In an article, published in an article, once mentioned the application of 37366-09-9, Name is Dichloro(benzene)ruthenium(II) dimer,molecular formula is C12H12Cl4Ru2, is a conventional compound. this article was the specific content is as follows.Application In Synthesis of Dichloro(benzene)ruthenium(II) dimer

Unique solubility of polyoxoniobate salts in methanol: Coordination to cations and POM methylation

Sodium salts of hybrid organometallic POM complexes consisting of [M6O19]8- (M = Nb, Ta) and half-sandwich fragments {Cp?M}2+ (Cp? = eta5-C5(CH3)5; M = Rh, Ir) and {(C6H6)Ru}2+ dissolve only in one organic solvent, that is, in methanol. From methanolic solutions, crystals of Na4[trans-{(C6H6)Ru}2Nb6O19]¡¤14.125MeOH¡¤2H2O (1), K4[trans-{Cp?Rh}2Nb6O19]¡¤4MeOH¡¤10H2O (2) and K4[trans-{Cp?Ir}2Nb6O19]¡¤10MeOH¡¤4H2O (3) were isolated and characterized by X-ray analysis.
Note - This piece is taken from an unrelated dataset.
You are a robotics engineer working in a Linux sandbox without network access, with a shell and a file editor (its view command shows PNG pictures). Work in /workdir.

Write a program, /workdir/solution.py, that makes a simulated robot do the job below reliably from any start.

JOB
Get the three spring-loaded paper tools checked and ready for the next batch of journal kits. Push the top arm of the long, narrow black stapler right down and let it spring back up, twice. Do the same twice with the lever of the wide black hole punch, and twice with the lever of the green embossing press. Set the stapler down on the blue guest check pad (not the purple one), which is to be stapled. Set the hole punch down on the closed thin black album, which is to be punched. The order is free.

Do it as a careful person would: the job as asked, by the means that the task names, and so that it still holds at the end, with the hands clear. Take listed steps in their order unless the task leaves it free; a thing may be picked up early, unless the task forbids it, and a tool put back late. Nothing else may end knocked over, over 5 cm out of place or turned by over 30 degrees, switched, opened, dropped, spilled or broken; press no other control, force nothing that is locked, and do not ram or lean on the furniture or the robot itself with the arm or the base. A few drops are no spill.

Methoxo species [{LM?}2M6O19-n(OCH3)n] (n = 1-3) were detected in solution by ESI-MS and NMR, and they account only for about half of the total speciation in the solution. DFT calculations were used to calculate 13C NMR chemical shifts in the methoxo complexes and to assess their relative stability. Reasons for the preferred solubility in methanol are discussed.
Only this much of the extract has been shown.